Accurate photoionization rates are vital for the study and understanding of planetary ionospheres. Previous model calculations of terrestrial photoionization rates lack sufficient spectral resolution to account for highly structured photoionization cross sections as well as the solar spectral irradiance. We present new photoionization rate calculations from CPI’s Atmospheric Ultraviolet Radiance Integrated Code [AURIC; Strickland et al., 1999] using high-resolution (0.01 Å) solar spectra and high-resolution (0.01 Å) atomic oxygen (O) and molecular nitrogen (N2) photoionization cross sections. Theoretical photoionization cross sections of O are determined utilizing the R-matrix plus pseudo-states (RMPS) approximation whereas N2 cross sections are determined using the R-matrix approximation. We include 34 high-resolution partial O state photoionization cross sections and 3 high-resolution partial N2 state photoionization cross sections with supplemental Conway [1988] tabulations for molecular oxygen and the remaining N2 states.
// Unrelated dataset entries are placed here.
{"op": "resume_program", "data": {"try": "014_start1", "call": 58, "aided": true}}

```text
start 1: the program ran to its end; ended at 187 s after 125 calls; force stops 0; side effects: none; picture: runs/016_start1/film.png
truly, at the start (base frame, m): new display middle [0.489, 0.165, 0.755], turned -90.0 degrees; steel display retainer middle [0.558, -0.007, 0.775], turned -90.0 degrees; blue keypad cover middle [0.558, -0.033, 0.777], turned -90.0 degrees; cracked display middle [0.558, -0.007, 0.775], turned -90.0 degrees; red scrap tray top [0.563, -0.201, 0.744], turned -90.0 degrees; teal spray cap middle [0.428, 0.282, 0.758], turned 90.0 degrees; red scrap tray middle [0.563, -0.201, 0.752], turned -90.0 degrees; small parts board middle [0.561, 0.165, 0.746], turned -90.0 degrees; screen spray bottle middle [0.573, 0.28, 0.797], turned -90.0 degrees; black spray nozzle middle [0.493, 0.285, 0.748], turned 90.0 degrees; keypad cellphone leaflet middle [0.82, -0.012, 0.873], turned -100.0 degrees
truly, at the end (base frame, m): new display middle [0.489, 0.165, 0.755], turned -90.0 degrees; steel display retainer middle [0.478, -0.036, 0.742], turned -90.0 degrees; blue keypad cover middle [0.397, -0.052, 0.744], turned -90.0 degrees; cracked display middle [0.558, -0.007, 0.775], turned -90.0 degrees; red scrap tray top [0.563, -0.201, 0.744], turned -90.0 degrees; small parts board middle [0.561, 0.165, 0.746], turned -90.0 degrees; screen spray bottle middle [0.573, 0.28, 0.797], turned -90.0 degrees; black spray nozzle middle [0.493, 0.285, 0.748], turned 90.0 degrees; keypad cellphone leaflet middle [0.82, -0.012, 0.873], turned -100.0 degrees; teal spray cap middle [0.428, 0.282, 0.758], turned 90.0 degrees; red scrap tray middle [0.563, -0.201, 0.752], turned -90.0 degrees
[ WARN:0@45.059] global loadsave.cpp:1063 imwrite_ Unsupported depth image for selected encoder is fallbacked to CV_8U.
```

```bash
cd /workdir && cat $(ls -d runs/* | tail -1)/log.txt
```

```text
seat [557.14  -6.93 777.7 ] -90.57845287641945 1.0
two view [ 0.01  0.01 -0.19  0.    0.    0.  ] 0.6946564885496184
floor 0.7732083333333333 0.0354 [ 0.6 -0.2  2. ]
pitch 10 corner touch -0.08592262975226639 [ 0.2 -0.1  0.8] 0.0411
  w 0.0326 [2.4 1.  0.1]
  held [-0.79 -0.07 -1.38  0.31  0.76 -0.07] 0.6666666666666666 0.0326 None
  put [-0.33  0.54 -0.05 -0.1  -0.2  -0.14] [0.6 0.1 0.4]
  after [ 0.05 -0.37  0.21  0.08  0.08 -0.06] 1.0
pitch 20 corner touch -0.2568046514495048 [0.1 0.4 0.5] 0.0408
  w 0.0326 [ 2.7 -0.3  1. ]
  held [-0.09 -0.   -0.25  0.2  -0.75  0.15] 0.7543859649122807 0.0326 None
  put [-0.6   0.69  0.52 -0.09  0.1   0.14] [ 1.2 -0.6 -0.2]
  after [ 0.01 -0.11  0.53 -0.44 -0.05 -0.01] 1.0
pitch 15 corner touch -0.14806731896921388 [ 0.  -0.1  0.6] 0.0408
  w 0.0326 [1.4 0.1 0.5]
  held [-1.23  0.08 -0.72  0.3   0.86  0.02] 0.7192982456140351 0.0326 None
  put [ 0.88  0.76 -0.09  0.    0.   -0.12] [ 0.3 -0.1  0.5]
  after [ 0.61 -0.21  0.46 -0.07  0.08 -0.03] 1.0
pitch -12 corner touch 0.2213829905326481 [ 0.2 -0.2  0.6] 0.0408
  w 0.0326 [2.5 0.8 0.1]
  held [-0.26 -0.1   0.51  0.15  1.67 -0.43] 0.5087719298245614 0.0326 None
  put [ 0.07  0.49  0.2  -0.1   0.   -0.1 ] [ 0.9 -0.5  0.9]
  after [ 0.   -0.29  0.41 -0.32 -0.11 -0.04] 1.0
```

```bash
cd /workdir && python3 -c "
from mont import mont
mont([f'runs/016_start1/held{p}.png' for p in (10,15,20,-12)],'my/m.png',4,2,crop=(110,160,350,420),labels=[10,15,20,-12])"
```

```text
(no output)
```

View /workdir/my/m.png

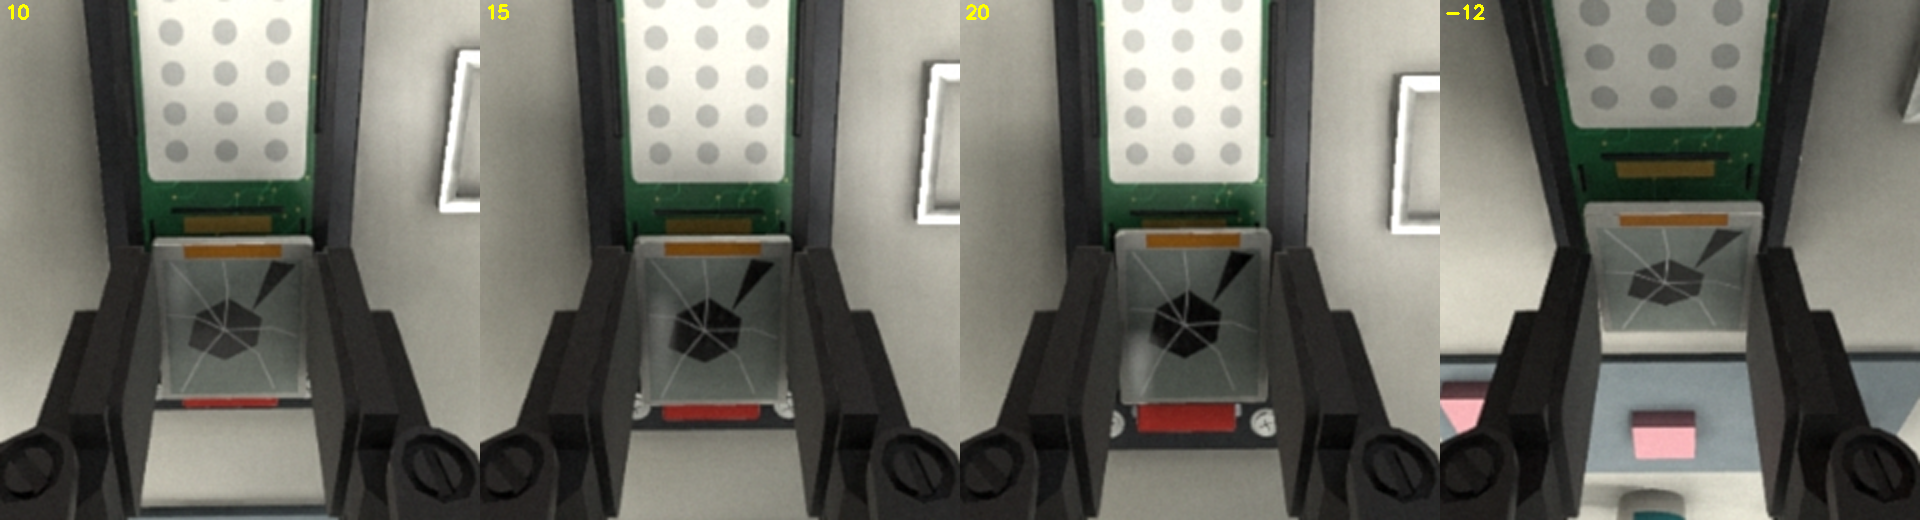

We find that photoionization rates computed at 0.01 Å resolution differ substantially from rates computed using low-resolution cross sections, especially in the lower thermosphere below 200 km. Specifically, we find that ionization production rate ratios exhibit variations in altitude of more than ±40% between the high- and low-resolution cases. Past low-resolution calculations at various low spectral resolutions do not sufficiently account for or preserve the highly structured auto-ionization lines in the photoionization cross sections [Meier et al., 2007]. These features, in combination with high-resolution solar spectra, allow photons to penetrate deeper into the Earth’s atmosphere producing larger total ionization rates. These higher ionization rates may finally resolve data-model discrepancies in altitude profiles of electron densities due to the use of low-resolution photoionization cross sections in current E-region models.